Day Two of tourism was a victorious homework day: we finally finished all of the work for our Hermeneutics class, which meant Sandi was out of school for the summer! (I am still working on Romans.) We took his victory hike on the trails above Mill City in the Marin Headlands before meeting Carrie for dinner at Spinnaker. Since she was sans Mark, we of course took the opportunity to find out the real story  between marveling at keeling sailboats, seal heads periscoping up from the waves and watching the sun cast its last evening rays on the slopes of San Francisco.

Our last day found us testing out a tandem bike against the advice of locals. We rode around town enough to realize this would be a challenge, then loaded the bike on a ferry to Angel Island. Once there, we settled into a routine: peddle for a few minutes, stop to explore ruins, take a picture of the Golden Gate Bridge; peddle, explore, take a picture, etc. I’m not sure if we felt cheated or relieved when we could no longer see the bridge.

We ferried back to the mainland and wiled away the afternoon peddling around the city. Wandering from chocolate shop to the café and back in Ghirardelli Square, we scored sample caramel chocolates at each place, each time. Finally, we bought Mom and Dad a bagful of chocolates and peddled on to the cable car turn-around, where the workers manually turn each car around for its return journey up the cables. Sadly returning the bike, we explored the WWII-era submarine before dinner at a very Italian family-owned establishment in North Beach.

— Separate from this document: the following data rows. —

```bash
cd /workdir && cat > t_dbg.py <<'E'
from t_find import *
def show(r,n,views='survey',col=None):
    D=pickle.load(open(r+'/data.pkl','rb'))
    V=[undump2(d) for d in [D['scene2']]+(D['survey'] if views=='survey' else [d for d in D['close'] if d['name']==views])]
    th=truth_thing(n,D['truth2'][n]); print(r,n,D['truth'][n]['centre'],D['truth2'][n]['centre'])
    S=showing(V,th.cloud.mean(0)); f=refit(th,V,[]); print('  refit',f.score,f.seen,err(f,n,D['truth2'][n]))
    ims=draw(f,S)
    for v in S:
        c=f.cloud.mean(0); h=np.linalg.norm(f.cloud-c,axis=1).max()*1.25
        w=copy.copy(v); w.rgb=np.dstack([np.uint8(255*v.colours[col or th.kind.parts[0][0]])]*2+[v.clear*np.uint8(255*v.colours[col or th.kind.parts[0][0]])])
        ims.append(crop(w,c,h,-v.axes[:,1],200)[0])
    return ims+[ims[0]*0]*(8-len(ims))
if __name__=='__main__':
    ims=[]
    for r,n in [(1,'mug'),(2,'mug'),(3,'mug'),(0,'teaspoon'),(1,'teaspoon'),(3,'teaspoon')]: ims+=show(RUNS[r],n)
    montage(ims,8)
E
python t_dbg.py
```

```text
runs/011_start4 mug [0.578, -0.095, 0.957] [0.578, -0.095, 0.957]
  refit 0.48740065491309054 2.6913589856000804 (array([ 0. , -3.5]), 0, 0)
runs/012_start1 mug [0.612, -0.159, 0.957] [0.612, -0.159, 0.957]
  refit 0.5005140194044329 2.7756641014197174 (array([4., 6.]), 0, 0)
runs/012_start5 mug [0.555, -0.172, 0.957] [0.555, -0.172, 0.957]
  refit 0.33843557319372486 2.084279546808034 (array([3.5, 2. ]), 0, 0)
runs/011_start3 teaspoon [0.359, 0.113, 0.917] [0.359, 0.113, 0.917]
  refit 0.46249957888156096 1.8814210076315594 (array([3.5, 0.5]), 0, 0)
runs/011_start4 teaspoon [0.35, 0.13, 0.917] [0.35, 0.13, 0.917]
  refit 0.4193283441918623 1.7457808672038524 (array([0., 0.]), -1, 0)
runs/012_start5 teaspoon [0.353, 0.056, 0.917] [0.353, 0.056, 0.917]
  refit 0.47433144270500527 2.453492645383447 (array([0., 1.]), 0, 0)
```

Carrie dropped us at the airport in the morning for the reclamation of our house, which we found occupied by the Bryans, who’d even stationed two of their clan of six in the trailer. We only won back one of our rooms, however, since they were invited guests in the process of moving. Thus ended the Douglass adventures for the month of June. We are breathing a sigh of rest from the crazy four months we’ve lived in SC even while we gear up for a crazy July and August, full of races and travels.